From Stroustrup himself
www.research.att.com/~bs/bs_faq2.html


Most operators can be overloaded by a programmer. The exceptions are

      . (dot)  ::  ?:  sizeof

There is no fundamental reason to disallow overloading of ?:. I just didn't see the need to introduce the special case of overloading a ternary operator. Note that a function overloading expr1?expr2:expr3 would not be able to guarantee that only one of expr2 and expr3 was executed.

Sizeof cannot be overloaded because built-in operations, such as incrementing a pointer into an array implicitly depends on it. Consider:

      X a[10];
      X* p = &a[3];
      X* q = &a[3];
      p++;      // p points to a[4]
            // thus the integer value of p must be
            // sizeof(X) larger than the integer value of q

Thus, sizeof(X) could not be given a new and different meaning by the programmer without violating basic language rules.

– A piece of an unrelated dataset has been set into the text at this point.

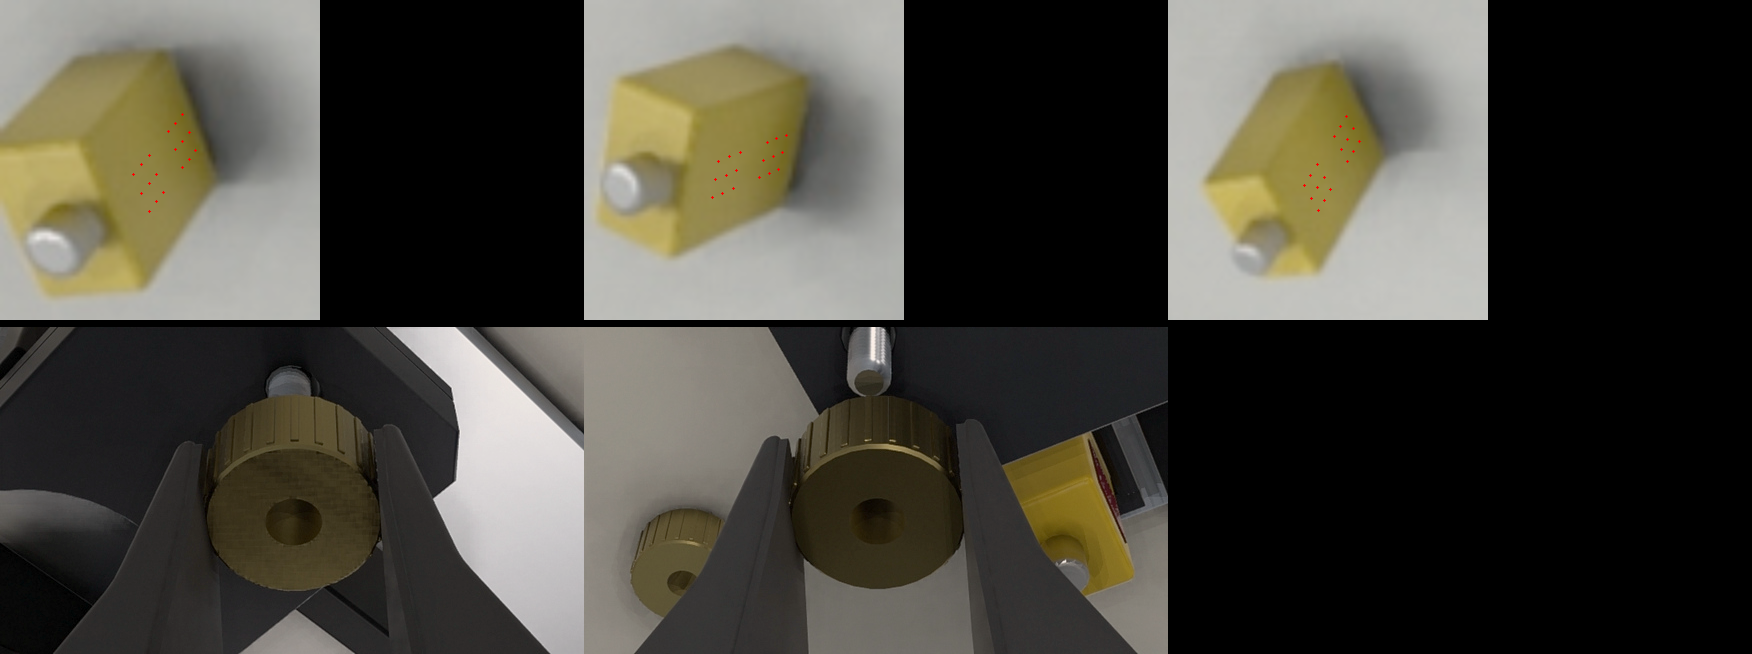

In N::m neither N nor m are expressions with values; N and m are names known to the compiler and :: performs a (compile time) scope resolution rather than an expression evaluation. One could imagine allowing overloading of x::y where x is an object rather than a namespace or a class, but that would - contrary to first appearances - involve introducing new syntax (to allow expr::expr). It is not obvious what benefits such a complication would bring.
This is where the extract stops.